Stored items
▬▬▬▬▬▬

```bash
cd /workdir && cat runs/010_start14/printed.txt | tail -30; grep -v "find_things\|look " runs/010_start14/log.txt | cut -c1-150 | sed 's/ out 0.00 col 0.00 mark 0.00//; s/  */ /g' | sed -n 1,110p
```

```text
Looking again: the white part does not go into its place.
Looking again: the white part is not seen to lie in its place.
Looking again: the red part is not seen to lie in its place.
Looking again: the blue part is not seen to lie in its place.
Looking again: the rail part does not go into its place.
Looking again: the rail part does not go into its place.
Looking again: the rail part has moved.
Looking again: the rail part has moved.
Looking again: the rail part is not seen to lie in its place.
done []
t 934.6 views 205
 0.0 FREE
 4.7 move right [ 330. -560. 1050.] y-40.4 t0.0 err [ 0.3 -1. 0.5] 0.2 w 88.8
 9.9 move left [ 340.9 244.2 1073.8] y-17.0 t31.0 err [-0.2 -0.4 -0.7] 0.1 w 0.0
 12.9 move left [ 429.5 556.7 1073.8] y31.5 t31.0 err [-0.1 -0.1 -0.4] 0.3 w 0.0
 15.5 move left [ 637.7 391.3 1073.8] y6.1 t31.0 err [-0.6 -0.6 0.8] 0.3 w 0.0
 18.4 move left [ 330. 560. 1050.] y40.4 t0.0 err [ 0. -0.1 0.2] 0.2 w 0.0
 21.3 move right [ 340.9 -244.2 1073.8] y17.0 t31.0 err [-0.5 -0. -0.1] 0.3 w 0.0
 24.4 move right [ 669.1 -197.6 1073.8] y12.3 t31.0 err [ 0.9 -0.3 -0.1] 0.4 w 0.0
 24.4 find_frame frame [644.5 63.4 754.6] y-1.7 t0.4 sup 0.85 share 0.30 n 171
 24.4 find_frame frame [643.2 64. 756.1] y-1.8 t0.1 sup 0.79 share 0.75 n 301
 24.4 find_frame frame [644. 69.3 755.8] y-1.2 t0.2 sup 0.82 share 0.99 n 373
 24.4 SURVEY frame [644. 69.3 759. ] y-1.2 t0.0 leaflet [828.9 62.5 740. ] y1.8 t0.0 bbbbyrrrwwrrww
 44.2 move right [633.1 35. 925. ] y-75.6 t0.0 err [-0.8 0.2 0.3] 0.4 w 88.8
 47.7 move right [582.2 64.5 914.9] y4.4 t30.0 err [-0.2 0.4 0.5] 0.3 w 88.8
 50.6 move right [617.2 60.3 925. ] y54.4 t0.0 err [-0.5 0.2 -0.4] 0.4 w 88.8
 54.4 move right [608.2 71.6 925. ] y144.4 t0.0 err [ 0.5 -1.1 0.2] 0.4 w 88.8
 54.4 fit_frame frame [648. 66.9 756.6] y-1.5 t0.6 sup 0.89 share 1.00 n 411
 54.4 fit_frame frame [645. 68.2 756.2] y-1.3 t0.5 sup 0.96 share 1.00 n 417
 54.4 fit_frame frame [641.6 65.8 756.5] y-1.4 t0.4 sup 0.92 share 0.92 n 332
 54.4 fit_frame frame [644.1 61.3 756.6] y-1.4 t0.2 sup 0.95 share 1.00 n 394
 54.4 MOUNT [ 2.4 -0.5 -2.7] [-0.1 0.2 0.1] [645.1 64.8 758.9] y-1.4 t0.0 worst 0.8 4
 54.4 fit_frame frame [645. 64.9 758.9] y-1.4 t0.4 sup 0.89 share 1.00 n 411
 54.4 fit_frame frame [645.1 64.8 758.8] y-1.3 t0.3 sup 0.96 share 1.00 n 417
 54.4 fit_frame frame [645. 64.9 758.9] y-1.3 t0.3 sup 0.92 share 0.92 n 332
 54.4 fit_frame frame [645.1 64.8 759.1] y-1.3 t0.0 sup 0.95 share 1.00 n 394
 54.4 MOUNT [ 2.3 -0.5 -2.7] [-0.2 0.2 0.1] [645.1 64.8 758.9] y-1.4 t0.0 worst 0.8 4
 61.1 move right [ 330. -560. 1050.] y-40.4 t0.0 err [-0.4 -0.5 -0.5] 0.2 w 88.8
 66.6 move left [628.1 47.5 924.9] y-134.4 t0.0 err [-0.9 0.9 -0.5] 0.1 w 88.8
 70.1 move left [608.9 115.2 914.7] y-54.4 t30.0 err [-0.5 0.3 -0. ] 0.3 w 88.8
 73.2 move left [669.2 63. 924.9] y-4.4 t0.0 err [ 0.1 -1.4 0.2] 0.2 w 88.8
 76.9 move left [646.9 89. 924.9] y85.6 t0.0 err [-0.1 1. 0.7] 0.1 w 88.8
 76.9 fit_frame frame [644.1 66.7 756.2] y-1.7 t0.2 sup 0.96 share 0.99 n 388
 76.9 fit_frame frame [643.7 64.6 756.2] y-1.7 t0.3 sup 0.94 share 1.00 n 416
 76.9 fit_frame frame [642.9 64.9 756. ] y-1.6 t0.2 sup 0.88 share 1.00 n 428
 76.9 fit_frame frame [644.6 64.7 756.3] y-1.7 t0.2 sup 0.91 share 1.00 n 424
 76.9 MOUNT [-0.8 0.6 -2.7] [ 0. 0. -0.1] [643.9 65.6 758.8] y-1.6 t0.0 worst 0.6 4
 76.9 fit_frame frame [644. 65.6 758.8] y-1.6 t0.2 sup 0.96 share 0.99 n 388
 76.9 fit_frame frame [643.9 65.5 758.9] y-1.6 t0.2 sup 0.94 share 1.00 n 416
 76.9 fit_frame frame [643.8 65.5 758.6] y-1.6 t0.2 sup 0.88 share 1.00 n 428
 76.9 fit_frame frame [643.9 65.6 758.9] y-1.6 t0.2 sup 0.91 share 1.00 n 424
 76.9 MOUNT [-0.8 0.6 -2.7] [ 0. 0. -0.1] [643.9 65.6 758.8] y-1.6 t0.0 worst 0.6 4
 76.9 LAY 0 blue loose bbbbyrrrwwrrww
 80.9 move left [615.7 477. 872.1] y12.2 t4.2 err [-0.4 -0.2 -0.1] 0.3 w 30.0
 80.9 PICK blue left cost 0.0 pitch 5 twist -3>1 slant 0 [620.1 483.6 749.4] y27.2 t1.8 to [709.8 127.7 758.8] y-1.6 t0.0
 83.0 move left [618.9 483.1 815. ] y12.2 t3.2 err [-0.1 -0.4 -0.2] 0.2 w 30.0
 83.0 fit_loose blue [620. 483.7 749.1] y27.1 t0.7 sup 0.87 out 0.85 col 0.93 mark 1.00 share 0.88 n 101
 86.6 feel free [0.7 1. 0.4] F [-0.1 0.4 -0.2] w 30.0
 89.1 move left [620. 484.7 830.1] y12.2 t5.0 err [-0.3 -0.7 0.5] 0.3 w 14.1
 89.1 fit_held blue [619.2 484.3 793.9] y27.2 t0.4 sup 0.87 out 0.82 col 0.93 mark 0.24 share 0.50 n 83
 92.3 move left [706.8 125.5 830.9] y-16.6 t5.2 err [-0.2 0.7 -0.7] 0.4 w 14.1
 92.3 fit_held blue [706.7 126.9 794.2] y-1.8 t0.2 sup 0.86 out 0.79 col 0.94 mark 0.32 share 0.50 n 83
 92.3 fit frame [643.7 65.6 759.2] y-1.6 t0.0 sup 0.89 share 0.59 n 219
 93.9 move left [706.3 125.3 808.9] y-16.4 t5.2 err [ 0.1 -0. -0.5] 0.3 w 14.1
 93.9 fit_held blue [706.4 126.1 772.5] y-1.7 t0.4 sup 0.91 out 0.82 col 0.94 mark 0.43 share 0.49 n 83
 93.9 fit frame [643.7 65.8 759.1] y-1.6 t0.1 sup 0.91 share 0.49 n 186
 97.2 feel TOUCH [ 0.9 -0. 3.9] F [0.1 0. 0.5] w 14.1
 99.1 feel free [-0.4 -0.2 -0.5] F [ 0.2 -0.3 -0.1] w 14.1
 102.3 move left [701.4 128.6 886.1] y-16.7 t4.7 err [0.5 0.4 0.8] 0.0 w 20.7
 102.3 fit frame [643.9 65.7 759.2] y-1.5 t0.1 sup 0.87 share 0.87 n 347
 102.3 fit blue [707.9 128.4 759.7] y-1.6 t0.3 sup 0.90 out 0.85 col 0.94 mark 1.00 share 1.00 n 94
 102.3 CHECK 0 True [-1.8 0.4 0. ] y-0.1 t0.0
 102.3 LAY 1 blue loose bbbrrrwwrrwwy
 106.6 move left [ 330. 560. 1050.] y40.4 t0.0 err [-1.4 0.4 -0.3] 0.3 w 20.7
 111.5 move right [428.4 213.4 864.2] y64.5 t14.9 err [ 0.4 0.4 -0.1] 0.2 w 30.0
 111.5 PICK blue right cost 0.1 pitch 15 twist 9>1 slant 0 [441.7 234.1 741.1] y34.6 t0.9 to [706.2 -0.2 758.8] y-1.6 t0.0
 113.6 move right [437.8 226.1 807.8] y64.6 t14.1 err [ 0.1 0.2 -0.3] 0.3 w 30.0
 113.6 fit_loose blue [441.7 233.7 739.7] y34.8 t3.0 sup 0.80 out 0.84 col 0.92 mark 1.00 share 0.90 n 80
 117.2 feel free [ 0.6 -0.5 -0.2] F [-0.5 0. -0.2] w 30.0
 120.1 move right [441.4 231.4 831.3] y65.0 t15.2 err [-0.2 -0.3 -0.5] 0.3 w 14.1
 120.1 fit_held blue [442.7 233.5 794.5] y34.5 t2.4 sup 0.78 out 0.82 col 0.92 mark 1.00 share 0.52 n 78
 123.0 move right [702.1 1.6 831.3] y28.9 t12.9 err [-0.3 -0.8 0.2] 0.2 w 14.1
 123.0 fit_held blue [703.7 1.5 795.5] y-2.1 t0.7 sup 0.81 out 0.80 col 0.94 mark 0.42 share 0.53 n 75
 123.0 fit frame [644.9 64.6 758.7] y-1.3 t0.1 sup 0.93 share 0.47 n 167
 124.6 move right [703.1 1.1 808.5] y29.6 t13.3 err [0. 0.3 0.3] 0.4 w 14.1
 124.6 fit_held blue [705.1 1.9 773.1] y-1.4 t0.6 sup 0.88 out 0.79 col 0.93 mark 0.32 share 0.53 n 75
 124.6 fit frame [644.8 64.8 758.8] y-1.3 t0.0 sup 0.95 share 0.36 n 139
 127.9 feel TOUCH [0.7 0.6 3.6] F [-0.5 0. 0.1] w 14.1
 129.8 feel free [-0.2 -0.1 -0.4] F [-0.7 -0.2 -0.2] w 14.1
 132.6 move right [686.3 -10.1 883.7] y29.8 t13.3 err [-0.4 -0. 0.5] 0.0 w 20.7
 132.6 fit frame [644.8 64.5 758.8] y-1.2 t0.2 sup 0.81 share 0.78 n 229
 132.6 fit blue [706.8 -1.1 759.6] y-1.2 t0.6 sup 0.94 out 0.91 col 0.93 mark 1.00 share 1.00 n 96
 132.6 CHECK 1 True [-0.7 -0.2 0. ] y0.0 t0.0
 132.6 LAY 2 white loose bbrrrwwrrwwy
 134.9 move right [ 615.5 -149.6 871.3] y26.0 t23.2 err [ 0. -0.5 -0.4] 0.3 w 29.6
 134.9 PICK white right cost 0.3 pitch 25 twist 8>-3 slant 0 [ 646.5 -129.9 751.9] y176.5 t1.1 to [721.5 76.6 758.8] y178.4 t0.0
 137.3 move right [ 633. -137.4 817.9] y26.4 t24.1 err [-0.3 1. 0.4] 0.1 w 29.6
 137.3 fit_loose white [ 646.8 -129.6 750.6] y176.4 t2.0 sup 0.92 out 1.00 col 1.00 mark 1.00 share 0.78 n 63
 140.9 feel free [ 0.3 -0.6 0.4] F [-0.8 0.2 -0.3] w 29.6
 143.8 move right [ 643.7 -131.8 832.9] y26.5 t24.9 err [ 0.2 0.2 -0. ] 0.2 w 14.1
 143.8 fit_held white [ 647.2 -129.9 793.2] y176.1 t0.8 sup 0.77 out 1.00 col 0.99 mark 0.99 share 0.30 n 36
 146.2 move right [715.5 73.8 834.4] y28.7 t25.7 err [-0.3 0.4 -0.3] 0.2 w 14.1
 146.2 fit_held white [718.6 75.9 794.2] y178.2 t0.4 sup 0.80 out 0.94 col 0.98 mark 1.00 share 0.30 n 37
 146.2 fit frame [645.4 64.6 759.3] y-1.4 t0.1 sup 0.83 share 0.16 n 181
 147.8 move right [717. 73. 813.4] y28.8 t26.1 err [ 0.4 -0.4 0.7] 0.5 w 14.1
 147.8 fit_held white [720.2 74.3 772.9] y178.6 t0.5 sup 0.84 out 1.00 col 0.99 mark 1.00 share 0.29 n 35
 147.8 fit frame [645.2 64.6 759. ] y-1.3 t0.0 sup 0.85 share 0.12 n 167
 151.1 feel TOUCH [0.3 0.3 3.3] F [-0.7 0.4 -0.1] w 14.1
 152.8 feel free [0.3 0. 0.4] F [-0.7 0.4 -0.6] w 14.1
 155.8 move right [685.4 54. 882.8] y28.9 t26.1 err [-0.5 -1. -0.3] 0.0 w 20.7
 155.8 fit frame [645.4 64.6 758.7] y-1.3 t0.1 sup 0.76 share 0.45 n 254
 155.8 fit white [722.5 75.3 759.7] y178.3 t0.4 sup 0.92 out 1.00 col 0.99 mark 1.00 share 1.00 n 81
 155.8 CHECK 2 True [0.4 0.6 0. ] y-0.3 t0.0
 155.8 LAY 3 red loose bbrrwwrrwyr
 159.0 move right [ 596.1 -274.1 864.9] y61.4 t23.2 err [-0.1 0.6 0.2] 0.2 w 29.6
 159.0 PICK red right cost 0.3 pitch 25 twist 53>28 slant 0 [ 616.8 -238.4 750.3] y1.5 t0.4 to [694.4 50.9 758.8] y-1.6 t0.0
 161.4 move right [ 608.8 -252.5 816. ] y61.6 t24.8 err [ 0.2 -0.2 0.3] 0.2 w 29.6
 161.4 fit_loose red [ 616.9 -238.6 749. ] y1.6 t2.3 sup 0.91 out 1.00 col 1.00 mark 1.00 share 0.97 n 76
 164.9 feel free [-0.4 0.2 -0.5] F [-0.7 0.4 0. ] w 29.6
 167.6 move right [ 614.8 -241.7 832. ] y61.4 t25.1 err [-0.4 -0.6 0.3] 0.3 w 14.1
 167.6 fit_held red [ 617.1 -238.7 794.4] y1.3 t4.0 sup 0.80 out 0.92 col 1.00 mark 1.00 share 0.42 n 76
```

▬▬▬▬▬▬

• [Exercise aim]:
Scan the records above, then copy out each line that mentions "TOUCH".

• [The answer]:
 97.2 feel TOUCH [ 0.9 -0. 3.9] F [0.1 0. 0.5] w 14.1
 127.9 feel TOUCH [0.7 0.6 3.6] F [-0.5 0. 0.1] w 14.1
 151.1 feel TOUCH [0.3 0.3 3.3] F [-0.7 0.4 -0.1] w 14.1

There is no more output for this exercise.